Second prize paid 1 million euros for a winning (200-euro) ticket, paying 5,000 euros per euro wagered. Third prize paid 500,000 or 2500 per euro wagered, fourth (with two different winning numbers) paid 200,000 or 1,000 per euro wagered, and fifth (with eight winning numbers) paid 50,000 or 250 per euro wagered. Having partial digits also won money – I’ve read that there were over 13,000 prized tickets. Unfortunately mine didn’t win even a centime.
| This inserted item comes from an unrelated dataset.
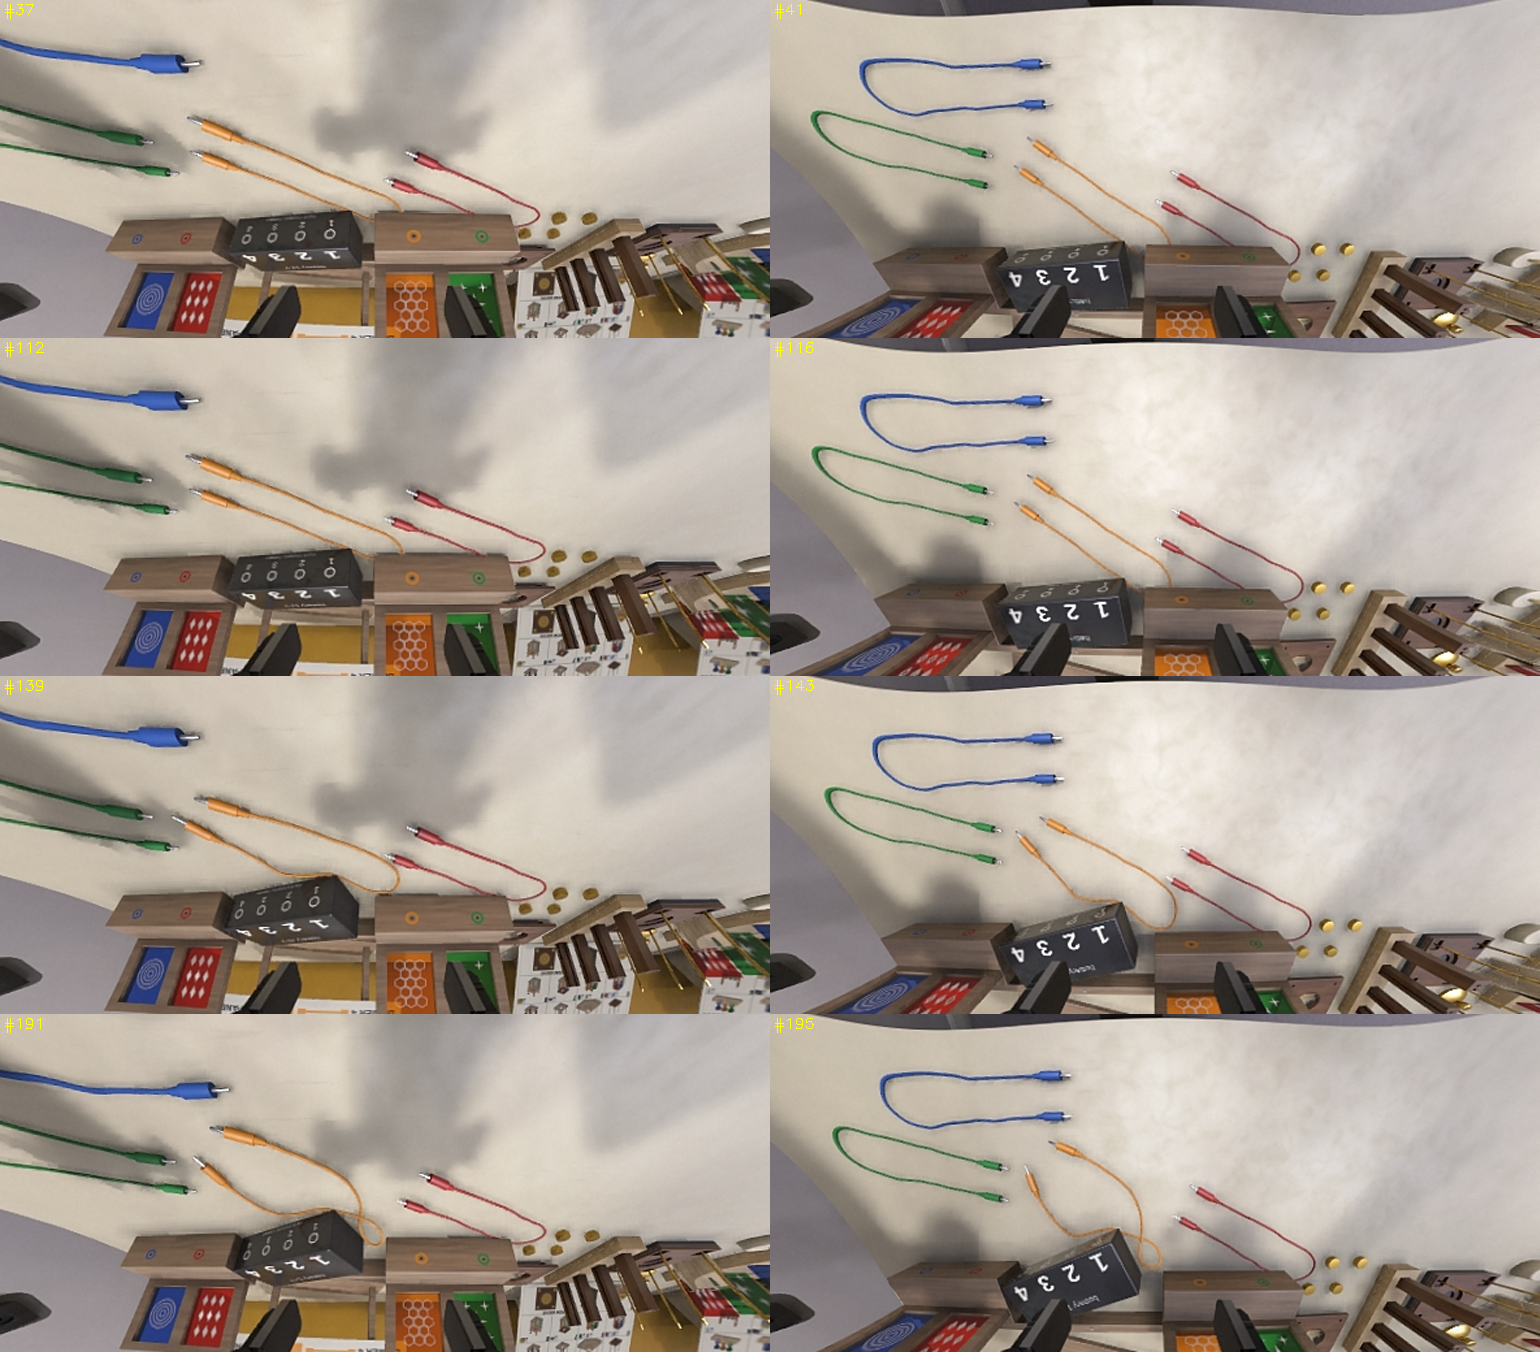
In Cerdanyola, where that bar owner bought his tickets, 390 million euros were won in first prize money. The week when I passed my driving test I thought maybe my good luck would hold and I bought a 2-euro ticket for La Primativa , a smaller lottery that runs weekly. I won 9 euros. Not El Gordo, but still a nice surprise and better than nothing.
It amazes me how you can take a tiny slice of life in Spain and turn it into an interesting
ReplyDeletestory. Too bad on the lose -maybe you'll have better luck next time!
Com es diria a Espanya : "mal de muchos, consuelo de todos" (pain of many, the comfort of all), Dvora.
ReplyDeleteA tu no t'ha tocat "El Gordo", a mi tampoc, però no passa res.
Probably next year we will have more luck.
Happy new year! :)
Thanks Evie, for your support!
ReplyDeleteAnd yes, Trini, maybe we will both win next year. Isn't there another lottery for New Year or Kings? El Nino?